Toute juridiction appelée à statuer, en application de l'article 148-1, sur une demande de mise en liberté se prononce après avoir entendu le ministère public, le prévenu, auquel est préalablement notifié son droit de se taire sur les faits qui lui sont reprochés, ou son avocat. Si le prévenu a déjà comparu devant la juridiction moins de quatre mois auparavant, le président de cette juridiction peut, en cas de demande de mise en liberté, refuser la comparution personnelle du prévenu par une décision motivée, qui n'est susceptible d'aucun recours. Lorsque la personne n'a pas encore été jugée en premier ressort, la juridiction saisie statue dans un délai de dix jours ou de vingt jours de la réception de la demande, selon qu'elle est du premier ou du second degré.

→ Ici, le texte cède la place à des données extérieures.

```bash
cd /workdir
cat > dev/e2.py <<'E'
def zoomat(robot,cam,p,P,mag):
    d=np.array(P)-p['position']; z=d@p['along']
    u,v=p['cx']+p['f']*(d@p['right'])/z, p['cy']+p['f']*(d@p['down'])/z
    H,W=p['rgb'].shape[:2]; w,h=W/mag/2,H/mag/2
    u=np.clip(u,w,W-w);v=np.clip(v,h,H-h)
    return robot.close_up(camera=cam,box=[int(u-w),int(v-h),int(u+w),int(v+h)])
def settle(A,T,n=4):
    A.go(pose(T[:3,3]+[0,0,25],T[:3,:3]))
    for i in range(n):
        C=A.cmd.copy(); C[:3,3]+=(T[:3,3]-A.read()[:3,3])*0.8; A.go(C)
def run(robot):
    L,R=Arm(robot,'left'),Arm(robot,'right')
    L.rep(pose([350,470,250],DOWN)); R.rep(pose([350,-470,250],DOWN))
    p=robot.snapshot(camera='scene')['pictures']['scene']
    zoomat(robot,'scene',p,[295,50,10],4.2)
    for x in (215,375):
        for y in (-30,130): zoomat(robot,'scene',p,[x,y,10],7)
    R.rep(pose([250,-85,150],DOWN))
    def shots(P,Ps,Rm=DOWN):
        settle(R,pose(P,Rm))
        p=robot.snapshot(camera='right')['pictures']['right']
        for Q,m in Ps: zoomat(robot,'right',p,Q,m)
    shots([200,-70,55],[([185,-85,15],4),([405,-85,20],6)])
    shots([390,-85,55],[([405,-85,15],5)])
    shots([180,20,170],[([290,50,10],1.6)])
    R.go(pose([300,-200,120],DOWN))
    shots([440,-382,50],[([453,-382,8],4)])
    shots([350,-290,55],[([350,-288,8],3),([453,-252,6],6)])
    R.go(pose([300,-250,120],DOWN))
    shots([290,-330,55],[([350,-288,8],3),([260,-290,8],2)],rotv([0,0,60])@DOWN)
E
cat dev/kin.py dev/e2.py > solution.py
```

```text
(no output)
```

Lorsque la personne a déjà été jugée en premier ressort et qu'elle est en instance d'appel, la juridiction saisie statue dans les deux mois de la demande. Lorsque la personne a déjà été jugée en second ressort et qu'elle a formé un pourvoi en cassation, la juridiction saisie statue dans les quatre mois de la demande. Toutefois, lorsque, au jour de la réception de la demande, il n'a pas encore été statué soit sur une précédente demande de mise en liberté, soit sur l'appel d'une précédente décision de refus de mise en liberté, les délais prévus aux deux premiers alinéas du présent article ne commencent à courir qu'à compter de la décision rendue par la juridiction compétente. Faute de décision à l'expiration des délais, il est mis fin à la détention provisoire, le prévenu, s'il n'est pas détenu pour une autre cause, étant d'office remis en liberté, sauf si des vérifications concernant la demande de la personne ont été ordonnées ou si des circonstances imprévisibles et insurmontables font obstacle au jugement de l'affaire dans les délais prévus au présent article. La décision du tribunal est immédiatement exécutoire nonobstant appel ; lorsque le prévenu est maintenu en détention, la cour se prononce dans les trente jours de l'appel, faute de quoi le prévenu, s'il n'est pas détenu pour autre cause, est mis d'office en liberté.